Varicose Veins


Varicose veins are lumpy twisted veins that stick out when you are standing up but shrink when you lie down. They affect about 3 in 10 people in Europe but are much less common in Africa. The reason behind this is largely hereditary. Varicose veins are common in pregnancy but in most people, they disappear after delivery of the baby and therefore treatment in pregnancy is not advised.

Thread veins or spider veins are very small visible veins in the skin which are not sticking out. As we get older, we all eventually develop these but they cause no trouble apart from being unsightly. Cosmetic treatment for these is generally effective with tiny injections of sclerotherapy, however we continue to develop these as we get older.

What causes varicose veins?

The normal way that blood goes upwards to your heart from your foot, is that the muscles of the calf pump the blood upwards when you walk.  As the muscle contracts, the blood is forced up and then is held up by valves. Varicose veins develop when these valves break and therefore the blood just yoyos up and down. This increases the pressure in the veins and they start to bulge.

What happens if varicose veins are not treated?

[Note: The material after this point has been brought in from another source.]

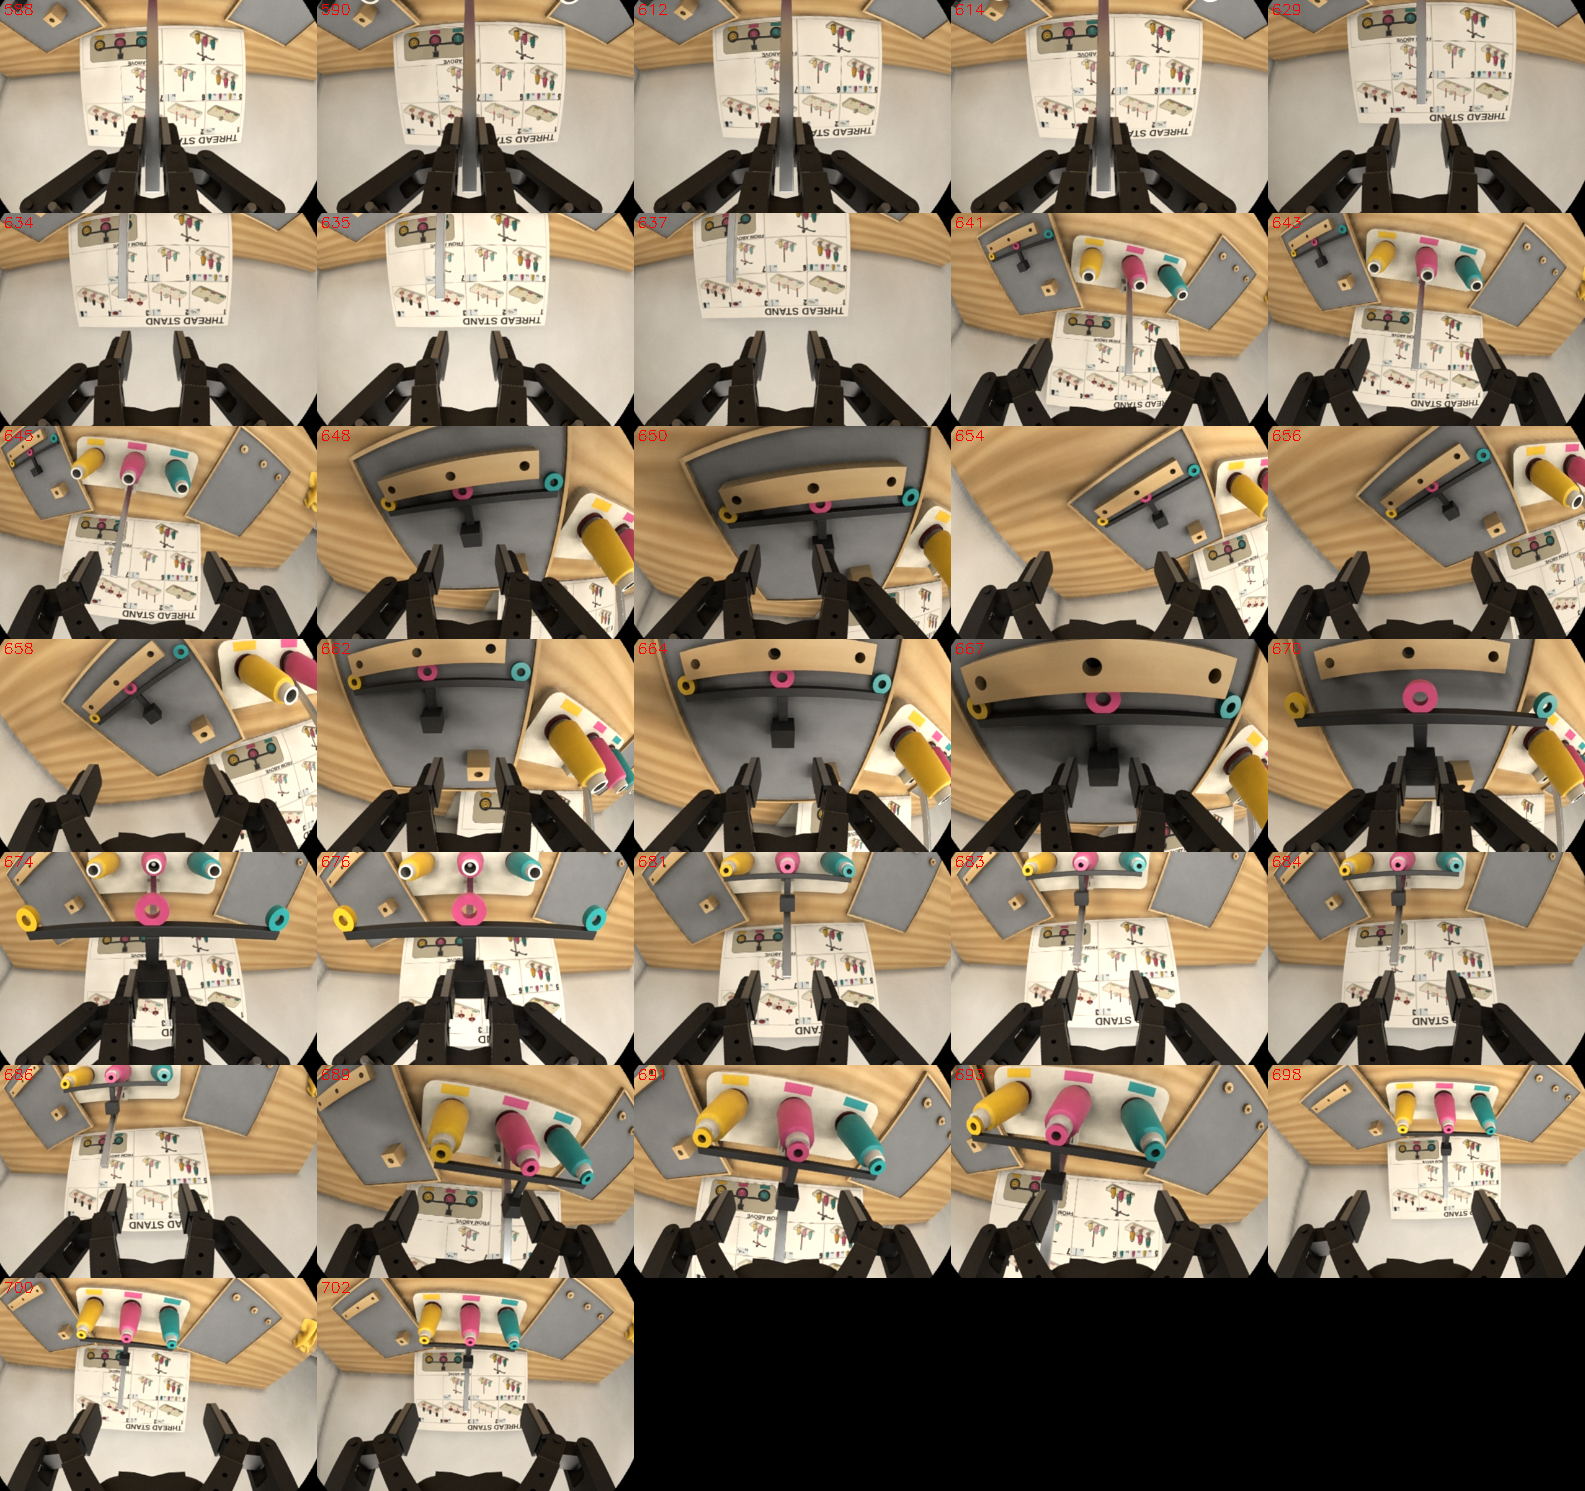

Over a long period of having varicose veins, they can cause discomfort and leg swelling. If symptomatic varicose veins are left untreated, this eventually leads to complications. These complications include developing a very itchy rash near the vein which is called venous eczema; some people develop a very tender vein which is called thrombophlebitis. After a long period the skin can become damaged and turn dark, brown and shiny. If left, this can turn into a break in the skin called an ulcer which is slow and difficult to heal. If a very large vein near the surface gets knocked you may suffer very severe bleeding which only stops by putting the leg up in the air.

What are the benefits of treatment?

The aim of treatment is to reduce symptoms and prevent the long term complications developing. The visible appearance will be also greatly improved but it is possible to develop new veins later in life. Up to 95% have no recurrence at 5 years with new techniques.

What treatments are available?

In order to choose the right treatment for you, your surgeon will need to scan the veins in your legs to determine where the valves have broken and how extensive the varicose veins are. The aim of treatment is to destroy or remove the damaged veins and force the blood to go away from the skin and into the calf where it belongs.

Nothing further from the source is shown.